When a shareholder transfers stock to the issuing corporation in exchange for money or other property, the transaction may resemble either
an ordinary sale of stock to an outsider in an arm's length bargain or the receipt by the shareholder of a dividend from the corporation. The "sale"
analogy is appropriate, for example, when the owner of preferred stock instructs his broker to sell his stock and the broker, by chance, effects a
sale to the corporation, which happens to be buying up its preferred stock at the time. The preferred shareholder ought to be able to treat the transaction in the same manner as any other sale, reporting the difference between his adjusted basis and the sales price as capital gain or loss.
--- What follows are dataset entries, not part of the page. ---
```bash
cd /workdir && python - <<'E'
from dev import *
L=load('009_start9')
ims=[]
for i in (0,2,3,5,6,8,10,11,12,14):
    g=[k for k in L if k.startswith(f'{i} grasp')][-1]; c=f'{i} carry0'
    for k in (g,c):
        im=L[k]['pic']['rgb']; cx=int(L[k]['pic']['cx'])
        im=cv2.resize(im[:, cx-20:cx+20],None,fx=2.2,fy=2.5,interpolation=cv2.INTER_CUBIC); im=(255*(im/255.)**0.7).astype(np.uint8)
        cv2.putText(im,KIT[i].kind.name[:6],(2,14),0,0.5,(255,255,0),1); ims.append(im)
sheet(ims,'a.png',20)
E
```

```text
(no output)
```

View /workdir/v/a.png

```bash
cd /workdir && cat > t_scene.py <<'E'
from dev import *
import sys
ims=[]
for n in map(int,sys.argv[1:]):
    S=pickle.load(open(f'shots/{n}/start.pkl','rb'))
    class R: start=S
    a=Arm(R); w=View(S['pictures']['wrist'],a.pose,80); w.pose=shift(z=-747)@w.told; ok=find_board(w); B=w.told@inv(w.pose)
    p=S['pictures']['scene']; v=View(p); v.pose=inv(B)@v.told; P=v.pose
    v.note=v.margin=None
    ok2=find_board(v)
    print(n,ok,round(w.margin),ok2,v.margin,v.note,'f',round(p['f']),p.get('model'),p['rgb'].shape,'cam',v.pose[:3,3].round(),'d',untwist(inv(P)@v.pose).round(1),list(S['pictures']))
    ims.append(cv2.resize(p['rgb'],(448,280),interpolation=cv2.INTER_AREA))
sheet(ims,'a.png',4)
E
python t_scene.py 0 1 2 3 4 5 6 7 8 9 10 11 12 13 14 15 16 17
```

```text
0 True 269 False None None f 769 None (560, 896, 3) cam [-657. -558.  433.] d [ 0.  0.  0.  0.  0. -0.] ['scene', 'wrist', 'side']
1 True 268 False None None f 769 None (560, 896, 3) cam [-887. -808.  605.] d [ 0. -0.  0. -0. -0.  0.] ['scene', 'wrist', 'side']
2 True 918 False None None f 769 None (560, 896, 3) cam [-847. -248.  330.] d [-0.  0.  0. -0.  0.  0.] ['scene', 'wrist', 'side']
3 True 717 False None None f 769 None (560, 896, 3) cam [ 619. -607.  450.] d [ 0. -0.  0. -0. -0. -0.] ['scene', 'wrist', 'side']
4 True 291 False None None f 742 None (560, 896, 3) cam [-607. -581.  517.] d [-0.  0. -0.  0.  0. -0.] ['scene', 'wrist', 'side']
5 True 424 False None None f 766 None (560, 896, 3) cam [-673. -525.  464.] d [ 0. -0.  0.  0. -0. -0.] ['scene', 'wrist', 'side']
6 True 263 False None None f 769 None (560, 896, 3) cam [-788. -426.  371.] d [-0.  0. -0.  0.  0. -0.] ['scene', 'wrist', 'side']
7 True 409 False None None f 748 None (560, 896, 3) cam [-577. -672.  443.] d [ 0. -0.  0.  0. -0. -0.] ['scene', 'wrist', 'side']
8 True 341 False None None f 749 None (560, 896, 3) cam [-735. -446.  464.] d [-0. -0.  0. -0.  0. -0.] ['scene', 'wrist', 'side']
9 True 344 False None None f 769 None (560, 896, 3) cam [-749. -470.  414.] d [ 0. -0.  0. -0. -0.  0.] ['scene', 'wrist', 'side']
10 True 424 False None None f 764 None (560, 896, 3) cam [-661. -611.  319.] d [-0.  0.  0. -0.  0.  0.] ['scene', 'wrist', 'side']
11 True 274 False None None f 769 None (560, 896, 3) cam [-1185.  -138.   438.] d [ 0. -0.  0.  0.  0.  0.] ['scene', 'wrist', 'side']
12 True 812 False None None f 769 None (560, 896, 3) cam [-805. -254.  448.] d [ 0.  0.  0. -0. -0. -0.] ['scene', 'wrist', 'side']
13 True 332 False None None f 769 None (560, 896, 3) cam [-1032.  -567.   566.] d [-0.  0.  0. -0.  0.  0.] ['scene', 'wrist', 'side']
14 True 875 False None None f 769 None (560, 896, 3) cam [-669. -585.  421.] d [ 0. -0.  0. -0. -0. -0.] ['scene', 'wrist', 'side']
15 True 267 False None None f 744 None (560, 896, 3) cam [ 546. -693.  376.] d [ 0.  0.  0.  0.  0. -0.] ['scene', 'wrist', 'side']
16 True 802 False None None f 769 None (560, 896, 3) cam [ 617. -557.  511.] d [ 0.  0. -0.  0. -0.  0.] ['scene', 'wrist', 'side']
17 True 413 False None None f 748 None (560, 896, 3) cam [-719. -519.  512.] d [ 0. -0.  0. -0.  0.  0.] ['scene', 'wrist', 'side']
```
On
the other hand, when the owner of a one-man corporation having only common stock outstanding foregoes dividends for a period of years and
then "sells" some of his shares to the corporation for cash, the transaction is more like a "dividend" than a "sale." Although the shareholder has
surrendered some of his stock, his interest in the corporation's assets and his control of the corporation's fate are undisturbed. If the transaction were not taxed as a "dividend," moreover, the shareholder could enter
upon a long-range program of intermittent transfers of stock to his corporation, employing tax-free stock dividends if necessary to replace his
shares and to restore the corporation's stated capital for the benefit of nervous creditors. For shareholders who could adopt such a plan of
intermittent "sales" of stock, the tax on dividend income would become a "dead letter."